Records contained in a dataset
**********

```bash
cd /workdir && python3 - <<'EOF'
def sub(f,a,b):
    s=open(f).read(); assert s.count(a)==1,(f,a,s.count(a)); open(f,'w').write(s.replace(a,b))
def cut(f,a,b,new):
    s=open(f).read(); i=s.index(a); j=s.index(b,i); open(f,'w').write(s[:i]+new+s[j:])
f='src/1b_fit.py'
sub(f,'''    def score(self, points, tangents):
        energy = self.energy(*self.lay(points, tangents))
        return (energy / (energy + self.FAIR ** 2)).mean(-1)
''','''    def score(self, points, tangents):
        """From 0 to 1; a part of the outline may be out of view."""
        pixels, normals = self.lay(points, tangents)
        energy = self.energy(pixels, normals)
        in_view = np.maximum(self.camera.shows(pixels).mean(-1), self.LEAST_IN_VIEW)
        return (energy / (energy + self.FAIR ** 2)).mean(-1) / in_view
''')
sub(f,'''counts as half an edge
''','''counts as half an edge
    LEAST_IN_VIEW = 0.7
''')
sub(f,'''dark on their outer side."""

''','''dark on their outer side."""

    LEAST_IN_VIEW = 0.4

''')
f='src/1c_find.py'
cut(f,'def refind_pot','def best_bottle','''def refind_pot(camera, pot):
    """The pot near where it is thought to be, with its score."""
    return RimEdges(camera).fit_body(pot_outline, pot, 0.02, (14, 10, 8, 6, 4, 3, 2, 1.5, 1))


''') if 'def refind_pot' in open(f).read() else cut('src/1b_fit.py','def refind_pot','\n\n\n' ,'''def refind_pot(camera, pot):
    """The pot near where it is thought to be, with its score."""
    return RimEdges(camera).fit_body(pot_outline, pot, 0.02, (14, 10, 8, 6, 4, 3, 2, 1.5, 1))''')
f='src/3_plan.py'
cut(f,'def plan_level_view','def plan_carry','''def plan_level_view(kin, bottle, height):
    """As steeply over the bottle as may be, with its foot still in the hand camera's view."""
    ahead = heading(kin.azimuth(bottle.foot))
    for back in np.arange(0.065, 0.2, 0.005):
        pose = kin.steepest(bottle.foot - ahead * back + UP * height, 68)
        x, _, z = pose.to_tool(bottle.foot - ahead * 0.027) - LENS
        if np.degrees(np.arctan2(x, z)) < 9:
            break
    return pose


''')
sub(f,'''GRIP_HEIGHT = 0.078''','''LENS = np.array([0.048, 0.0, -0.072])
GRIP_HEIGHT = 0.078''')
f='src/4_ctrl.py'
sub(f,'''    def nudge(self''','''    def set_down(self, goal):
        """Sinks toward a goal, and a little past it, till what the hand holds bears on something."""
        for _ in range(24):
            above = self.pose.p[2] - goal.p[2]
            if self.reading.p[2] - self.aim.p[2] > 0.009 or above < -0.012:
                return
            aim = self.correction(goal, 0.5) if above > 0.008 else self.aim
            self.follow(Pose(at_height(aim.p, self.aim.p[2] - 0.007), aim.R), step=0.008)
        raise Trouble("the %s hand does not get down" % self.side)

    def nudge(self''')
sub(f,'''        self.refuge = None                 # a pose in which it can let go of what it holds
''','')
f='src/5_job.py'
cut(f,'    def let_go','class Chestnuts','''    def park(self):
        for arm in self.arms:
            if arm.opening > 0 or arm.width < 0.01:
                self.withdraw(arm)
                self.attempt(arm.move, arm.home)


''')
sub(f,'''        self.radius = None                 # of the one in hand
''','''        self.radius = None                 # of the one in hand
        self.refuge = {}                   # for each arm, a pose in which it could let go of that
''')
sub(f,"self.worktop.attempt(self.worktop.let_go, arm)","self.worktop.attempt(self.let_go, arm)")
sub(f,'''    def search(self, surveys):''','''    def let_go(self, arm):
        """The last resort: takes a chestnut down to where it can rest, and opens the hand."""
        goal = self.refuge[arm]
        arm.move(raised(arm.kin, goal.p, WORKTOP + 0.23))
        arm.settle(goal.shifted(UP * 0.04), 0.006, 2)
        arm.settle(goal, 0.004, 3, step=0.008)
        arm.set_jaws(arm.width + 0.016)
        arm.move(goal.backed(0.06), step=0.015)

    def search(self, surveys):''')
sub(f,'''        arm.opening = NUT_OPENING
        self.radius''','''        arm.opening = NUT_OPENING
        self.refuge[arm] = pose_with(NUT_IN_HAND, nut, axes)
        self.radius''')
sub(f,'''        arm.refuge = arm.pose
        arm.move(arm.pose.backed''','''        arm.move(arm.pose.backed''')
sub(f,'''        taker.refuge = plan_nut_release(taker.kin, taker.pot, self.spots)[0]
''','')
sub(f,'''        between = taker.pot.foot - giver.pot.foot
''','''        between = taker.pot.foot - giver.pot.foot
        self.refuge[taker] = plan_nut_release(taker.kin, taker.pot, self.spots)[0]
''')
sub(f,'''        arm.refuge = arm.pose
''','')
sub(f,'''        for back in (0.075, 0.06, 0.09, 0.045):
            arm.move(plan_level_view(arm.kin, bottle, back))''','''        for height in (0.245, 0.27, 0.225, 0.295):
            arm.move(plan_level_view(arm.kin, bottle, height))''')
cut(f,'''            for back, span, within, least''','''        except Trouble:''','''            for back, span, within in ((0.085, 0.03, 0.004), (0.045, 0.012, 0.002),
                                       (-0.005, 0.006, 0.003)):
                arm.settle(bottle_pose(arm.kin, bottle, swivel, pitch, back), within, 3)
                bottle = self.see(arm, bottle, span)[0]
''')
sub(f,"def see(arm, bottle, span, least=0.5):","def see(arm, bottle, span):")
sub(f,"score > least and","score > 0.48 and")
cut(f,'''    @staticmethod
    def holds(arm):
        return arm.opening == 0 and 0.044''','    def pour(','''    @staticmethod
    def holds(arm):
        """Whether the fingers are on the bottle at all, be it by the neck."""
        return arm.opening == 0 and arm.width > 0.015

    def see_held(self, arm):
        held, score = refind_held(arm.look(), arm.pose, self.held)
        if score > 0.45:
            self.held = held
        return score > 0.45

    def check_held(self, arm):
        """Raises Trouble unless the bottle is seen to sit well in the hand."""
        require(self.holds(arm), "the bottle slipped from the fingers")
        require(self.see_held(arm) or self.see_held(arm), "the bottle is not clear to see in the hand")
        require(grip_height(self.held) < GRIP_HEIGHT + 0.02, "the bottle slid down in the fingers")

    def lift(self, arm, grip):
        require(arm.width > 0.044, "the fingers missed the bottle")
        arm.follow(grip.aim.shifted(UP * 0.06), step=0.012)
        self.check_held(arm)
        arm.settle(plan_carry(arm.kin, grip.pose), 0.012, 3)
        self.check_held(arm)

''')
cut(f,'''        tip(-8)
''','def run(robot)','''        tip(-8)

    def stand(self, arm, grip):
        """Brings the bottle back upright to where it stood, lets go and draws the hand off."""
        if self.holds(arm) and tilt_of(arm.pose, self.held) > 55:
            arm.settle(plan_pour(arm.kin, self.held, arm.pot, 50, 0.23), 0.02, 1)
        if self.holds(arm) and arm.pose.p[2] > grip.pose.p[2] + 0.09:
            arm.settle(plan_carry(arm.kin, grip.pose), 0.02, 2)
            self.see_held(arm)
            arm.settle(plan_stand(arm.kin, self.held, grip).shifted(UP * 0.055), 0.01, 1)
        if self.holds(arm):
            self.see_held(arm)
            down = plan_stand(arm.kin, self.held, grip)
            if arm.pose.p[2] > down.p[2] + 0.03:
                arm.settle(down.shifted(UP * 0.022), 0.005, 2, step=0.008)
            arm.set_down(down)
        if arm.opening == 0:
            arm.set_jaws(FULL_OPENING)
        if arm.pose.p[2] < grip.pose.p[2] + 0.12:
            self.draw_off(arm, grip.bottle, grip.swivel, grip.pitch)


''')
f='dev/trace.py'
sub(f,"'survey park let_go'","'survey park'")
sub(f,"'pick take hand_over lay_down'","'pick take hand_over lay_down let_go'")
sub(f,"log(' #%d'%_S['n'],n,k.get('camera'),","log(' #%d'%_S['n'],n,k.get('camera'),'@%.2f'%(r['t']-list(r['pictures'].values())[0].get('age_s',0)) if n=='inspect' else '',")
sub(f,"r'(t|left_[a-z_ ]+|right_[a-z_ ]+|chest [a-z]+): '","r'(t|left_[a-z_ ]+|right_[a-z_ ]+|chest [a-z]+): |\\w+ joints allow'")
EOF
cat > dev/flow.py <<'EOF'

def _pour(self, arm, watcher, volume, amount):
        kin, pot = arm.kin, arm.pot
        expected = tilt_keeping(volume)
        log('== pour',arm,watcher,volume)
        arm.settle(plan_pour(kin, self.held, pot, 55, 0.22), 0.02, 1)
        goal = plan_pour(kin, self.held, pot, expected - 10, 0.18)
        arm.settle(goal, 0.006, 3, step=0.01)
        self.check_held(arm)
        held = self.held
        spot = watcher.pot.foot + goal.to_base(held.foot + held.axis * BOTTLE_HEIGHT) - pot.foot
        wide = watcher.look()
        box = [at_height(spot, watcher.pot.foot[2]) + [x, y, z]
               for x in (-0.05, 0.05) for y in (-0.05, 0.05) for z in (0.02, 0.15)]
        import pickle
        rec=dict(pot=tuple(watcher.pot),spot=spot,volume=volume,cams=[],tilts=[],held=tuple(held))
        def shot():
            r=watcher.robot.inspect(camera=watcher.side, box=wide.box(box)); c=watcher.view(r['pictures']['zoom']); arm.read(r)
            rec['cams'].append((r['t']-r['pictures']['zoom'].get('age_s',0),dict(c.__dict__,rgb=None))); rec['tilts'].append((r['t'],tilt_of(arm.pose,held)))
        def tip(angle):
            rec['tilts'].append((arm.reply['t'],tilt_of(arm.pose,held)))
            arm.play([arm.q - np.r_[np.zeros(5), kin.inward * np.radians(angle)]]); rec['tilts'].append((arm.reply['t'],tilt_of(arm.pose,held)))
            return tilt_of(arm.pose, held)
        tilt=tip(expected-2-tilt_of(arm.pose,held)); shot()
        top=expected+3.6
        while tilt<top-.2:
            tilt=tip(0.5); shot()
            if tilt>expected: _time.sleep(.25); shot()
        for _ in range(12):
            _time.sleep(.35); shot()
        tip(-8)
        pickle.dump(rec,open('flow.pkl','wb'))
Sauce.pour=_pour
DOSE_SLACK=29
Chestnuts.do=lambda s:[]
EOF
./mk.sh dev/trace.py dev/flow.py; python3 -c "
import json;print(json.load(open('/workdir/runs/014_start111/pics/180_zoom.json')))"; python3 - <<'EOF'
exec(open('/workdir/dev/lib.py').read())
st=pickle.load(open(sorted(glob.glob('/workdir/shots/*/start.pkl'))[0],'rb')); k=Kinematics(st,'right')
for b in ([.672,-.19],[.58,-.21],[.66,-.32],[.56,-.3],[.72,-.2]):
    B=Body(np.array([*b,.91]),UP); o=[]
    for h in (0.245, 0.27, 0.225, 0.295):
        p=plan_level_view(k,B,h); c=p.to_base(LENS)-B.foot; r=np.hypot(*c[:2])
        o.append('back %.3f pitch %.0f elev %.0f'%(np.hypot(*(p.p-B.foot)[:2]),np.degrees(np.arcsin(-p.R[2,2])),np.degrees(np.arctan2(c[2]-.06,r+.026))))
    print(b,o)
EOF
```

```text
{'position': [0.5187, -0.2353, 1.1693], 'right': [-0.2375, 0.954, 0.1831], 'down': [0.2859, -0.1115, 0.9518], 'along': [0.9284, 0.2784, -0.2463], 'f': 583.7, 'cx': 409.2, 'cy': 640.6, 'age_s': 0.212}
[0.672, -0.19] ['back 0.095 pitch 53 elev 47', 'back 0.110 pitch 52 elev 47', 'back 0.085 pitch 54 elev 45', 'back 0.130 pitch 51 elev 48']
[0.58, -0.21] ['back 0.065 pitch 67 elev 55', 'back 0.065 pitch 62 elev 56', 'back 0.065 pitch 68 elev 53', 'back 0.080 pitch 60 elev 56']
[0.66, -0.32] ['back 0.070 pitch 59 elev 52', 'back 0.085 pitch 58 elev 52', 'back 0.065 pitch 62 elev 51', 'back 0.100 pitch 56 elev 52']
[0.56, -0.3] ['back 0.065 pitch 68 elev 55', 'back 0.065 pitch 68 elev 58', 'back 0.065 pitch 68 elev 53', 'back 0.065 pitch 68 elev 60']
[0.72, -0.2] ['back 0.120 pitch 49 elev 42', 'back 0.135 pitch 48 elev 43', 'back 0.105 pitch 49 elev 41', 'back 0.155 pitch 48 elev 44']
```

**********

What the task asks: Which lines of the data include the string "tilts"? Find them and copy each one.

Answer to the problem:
        rec=dict(pot=tuple(watcher.pot),spot=spot,volume=volume,cams=[],tilts=[],held=tuple(held))
            rec['cams'].append((r['t']-r['pictures']['zoom'].get('age_s',0),dict(c.__dict__,rgb=None))); rec['tilts'].append((r['t'],tilt_of(arm.pose,held)))
            rec['tilts'].append((arm.reply['t'],tilt_of(arm.pose,held)))
            arm.play([arm.q - np.r_[np.zeros(5), kin.inward * np.radians(angle)]]); rec['tilts'].append((arm.reply['t'],tilt_of(arm.pose,held)))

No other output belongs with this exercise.